Genus of recluse spiders

Sicarius is a genus of recluse spiders that are potentially medically significant to humans. It is one of three genera in its family, all venomous spiders known for a bite that can induce loxoscelism. They live in deserts and arid regions of the Neotropics, and females use a mixture of sand and silk when producing egg sacs. The genus name is Latin for assassin.

==Distribution==
Most species in this genus are found in South America, with one species, Sicarius rugosus occurring in Central America, north to Guatemala.

==Description==
Sicarius spiders can grow up to 1 to 2 in long, and have six eyes arranged into three groups of two (known as "dyads"). Physically, they resemble crab spiders and members of the Homalonychus genus. They lack the characteristic violin-shaped marking of the more well-known members of its family Sicariidae, the recluse spiders.

They can live for a very long time without food or water. Some can live for up to fifteen years, making them among the longest-lived spiders, behind the trap-door spiders and tarantulas, many known to live for twenty to thirty years. The oldest recorded spider is Number 16, a trap-door spider killed by a parasitic wasp at forty-three years old.
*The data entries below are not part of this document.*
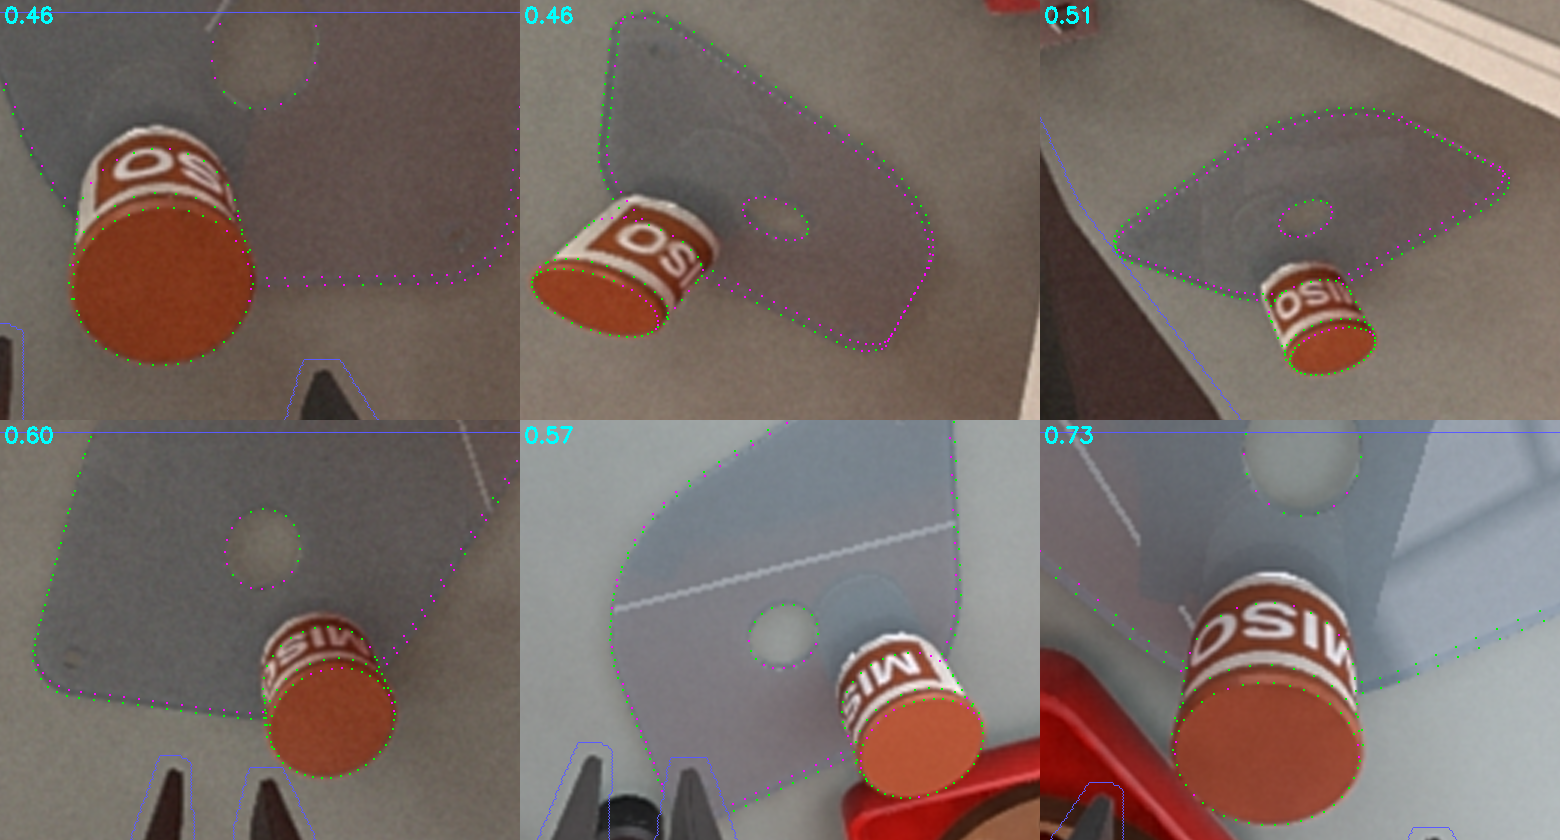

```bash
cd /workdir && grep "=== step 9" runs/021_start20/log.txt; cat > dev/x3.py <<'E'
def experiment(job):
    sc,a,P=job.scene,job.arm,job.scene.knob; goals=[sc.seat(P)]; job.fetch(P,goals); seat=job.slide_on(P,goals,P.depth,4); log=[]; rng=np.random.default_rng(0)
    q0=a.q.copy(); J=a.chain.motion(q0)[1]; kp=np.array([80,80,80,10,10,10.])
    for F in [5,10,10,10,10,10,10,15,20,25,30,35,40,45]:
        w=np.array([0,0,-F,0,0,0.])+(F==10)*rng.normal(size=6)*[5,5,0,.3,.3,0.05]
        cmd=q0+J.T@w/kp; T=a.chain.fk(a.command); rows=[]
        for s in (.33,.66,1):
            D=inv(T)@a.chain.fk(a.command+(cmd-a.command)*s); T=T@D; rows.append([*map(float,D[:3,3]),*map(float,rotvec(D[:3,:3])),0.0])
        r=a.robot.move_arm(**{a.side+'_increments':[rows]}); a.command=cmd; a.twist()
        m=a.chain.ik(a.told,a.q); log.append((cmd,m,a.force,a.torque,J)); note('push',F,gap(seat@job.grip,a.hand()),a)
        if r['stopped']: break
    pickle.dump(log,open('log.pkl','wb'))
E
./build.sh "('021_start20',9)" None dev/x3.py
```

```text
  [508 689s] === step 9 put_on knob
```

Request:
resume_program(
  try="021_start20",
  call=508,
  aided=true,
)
===Venom components and effects===
Like all recluse spiders, these produce a dermonecrotic venom that contains sphingomyelinase D, an enzyme in the sphingomyelin phosphodiesterase family. It is somewhat unique to them, otherwise only found in a few pathogenic bacteria. The venom causes bleeding and damage to many organs of the body, though only S. ornatus and a few others have been proven to be extremely toxic on the order of Hexophtalma hahni or several other African sand spiders. It has also recently been proven that Sicarius thomisoides contains active sphingomyelinase D, very similar to that of Loxosceles laeta and Sicarius ornatus, and that its bite can cause serious damage in humans.

==Taxonomy==
This genus was erected by Charles Athanase Walckenaer in 1847 with the single species, S. thomisoides. In 2017, the number of species placed in the genus decreased after a phylogenetic study showed that the South African species formerly included here were actually distinct, instead belonging to the genus Hexophthalma.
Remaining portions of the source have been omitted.